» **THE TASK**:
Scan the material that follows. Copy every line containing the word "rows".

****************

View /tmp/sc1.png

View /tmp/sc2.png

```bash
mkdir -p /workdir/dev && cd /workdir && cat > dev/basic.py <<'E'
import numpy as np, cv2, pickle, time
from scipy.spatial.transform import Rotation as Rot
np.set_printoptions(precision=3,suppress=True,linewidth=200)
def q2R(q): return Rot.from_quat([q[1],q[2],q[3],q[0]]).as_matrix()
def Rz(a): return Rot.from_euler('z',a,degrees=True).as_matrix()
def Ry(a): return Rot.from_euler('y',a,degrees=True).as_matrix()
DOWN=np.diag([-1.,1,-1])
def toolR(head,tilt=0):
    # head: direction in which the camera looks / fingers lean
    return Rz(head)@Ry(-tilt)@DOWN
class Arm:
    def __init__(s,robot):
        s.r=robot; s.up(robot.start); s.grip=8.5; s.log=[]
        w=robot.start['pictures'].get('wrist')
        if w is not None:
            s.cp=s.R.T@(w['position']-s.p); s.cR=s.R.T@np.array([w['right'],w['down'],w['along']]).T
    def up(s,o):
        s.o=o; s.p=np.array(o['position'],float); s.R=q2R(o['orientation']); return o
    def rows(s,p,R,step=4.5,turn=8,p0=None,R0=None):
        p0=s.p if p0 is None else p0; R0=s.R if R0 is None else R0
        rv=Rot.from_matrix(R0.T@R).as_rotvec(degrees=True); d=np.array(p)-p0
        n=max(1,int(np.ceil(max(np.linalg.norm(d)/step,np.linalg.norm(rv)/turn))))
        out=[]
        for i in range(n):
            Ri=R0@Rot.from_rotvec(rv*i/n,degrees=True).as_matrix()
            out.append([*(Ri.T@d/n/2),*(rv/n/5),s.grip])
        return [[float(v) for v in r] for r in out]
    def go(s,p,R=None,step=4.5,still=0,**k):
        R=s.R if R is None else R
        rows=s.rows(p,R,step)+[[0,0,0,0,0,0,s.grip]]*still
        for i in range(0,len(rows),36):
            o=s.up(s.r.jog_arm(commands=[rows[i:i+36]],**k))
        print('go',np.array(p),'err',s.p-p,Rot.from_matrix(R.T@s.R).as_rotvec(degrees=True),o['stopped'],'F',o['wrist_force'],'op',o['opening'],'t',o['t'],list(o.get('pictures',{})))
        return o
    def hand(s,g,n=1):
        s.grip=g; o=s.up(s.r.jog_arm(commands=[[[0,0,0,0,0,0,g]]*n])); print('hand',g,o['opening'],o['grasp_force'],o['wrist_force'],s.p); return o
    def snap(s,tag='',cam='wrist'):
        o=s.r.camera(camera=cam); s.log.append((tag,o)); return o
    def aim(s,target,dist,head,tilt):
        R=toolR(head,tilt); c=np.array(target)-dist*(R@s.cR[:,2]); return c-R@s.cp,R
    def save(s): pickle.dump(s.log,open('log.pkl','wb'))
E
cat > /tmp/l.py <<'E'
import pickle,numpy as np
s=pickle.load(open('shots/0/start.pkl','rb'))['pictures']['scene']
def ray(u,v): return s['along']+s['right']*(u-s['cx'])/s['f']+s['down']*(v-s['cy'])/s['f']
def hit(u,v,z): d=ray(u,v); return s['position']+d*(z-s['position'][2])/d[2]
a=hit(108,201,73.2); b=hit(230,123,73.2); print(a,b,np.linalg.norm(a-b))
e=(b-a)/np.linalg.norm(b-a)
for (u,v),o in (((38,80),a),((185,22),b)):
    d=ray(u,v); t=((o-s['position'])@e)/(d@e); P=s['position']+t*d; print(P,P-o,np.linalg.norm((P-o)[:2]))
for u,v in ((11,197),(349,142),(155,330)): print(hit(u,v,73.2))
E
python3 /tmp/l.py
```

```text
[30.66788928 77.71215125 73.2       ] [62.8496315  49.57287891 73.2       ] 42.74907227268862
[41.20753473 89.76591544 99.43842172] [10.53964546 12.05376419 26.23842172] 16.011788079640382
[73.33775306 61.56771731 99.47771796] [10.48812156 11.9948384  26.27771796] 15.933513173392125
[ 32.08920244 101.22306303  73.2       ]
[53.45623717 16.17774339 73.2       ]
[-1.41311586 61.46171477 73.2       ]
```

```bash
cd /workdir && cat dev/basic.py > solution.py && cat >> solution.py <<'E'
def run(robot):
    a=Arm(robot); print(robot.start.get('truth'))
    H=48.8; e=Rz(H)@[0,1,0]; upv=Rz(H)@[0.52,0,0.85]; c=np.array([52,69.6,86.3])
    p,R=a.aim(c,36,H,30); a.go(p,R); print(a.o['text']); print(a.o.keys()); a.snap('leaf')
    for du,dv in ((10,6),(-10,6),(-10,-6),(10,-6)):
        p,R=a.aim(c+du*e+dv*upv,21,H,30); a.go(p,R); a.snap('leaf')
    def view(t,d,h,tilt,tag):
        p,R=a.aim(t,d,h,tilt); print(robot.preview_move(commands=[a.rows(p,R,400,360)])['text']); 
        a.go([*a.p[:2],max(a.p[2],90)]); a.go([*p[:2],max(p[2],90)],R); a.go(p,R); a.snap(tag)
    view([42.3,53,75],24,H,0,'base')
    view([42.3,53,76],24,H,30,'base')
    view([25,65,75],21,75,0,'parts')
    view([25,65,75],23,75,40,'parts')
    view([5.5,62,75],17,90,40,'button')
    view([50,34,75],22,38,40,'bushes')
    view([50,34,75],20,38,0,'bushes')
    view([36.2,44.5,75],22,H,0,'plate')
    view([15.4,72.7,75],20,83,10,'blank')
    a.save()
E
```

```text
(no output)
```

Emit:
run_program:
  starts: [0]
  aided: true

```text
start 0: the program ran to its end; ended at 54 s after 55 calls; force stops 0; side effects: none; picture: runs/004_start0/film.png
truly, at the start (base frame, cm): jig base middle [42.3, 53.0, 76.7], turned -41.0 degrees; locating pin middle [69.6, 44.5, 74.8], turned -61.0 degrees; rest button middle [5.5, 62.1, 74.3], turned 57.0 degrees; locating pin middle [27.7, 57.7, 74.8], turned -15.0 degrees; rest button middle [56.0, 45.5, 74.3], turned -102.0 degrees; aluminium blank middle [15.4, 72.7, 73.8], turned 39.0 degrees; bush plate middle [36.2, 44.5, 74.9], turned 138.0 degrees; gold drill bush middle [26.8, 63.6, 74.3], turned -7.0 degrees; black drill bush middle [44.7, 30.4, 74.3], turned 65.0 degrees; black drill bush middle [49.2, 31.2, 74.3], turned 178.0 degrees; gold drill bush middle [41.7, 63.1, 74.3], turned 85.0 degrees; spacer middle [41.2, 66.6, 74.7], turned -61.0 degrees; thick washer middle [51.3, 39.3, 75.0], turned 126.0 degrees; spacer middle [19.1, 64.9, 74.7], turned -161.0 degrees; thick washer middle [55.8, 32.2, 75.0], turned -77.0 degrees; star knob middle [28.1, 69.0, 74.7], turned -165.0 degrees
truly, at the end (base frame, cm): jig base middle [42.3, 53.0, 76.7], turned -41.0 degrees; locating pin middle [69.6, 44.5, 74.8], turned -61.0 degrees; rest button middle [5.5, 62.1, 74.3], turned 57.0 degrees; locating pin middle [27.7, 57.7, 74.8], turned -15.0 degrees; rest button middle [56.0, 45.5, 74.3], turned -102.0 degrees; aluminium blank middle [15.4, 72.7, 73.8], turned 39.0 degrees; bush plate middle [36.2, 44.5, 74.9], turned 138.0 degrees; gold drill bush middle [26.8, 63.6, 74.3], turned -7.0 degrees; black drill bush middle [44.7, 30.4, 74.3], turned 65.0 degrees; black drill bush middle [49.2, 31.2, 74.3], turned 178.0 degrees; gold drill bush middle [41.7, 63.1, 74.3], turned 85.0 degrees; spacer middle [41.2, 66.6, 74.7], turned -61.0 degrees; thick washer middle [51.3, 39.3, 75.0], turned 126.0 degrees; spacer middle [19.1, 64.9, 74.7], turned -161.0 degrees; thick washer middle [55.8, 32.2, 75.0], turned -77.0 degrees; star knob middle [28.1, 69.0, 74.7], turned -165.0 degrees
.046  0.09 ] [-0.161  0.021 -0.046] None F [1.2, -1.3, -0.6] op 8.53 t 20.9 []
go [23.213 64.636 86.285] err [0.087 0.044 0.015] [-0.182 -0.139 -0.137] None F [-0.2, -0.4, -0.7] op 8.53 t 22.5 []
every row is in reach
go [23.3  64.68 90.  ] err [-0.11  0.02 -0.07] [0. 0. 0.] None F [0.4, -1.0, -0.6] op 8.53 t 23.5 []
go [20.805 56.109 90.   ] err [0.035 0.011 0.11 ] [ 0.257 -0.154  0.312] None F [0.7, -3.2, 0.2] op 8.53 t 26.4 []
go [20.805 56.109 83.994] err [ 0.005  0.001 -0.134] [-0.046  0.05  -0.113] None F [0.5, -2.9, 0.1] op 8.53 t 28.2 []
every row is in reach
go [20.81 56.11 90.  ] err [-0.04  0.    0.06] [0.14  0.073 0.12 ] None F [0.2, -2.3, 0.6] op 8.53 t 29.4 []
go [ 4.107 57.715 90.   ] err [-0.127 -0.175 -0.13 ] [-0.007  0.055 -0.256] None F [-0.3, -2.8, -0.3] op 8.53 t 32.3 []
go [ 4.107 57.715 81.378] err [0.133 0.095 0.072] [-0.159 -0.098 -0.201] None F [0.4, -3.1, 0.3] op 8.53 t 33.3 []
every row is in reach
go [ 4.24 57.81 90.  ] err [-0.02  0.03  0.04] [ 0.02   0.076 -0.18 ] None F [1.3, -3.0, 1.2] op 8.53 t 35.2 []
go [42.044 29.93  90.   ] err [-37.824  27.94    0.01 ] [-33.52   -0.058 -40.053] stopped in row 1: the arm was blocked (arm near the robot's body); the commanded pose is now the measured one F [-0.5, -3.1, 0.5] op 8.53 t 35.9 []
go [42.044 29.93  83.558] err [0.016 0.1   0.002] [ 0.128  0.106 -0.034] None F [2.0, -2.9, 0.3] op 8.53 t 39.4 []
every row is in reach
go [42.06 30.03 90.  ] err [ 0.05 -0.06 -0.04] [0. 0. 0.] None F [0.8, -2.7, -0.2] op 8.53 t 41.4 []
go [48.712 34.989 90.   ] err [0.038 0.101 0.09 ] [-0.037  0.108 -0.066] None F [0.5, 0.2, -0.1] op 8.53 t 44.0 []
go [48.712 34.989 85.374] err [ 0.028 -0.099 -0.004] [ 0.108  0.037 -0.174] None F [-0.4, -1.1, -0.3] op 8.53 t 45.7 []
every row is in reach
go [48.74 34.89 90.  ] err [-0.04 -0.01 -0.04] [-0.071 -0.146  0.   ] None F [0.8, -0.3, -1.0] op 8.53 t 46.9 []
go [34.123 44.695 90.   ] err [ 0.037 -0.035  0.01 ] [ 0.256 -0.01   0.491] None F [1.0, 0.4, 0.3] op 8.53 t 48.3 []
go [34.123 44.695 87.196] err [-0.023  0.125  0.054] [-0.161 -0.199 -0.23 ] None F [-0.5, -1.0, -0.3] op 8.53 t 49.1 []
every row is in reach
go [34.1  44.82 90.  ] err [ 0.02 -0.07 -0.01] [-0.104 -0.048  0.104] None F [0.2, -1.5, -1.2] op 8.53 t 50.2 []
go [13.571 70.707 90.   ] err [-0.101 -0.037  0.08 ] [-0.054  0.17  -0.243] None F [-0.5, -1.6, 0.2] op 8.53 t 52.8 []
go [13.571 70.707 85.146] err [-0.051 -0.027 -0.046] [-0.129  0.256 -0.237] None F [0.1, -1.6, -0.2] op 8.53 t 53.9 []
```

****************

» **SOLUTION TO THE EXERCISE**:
    def rows(s,p,R,step=4.5,turn=8,p0=None,R0=None):
        rows=s.rows(p,R,step)+[[0,0,0,0,0,0,s.grip]]*still
        for i in range(0,len(rows),36):
            o=s.up(s.r.jog_arm(commands=[rows[i:i+36]],**k))
        p,R=a.aim(t,d,h,tilt); print(robot.preview_move(commands=[a.rows(p,R,400,360)])['text']); 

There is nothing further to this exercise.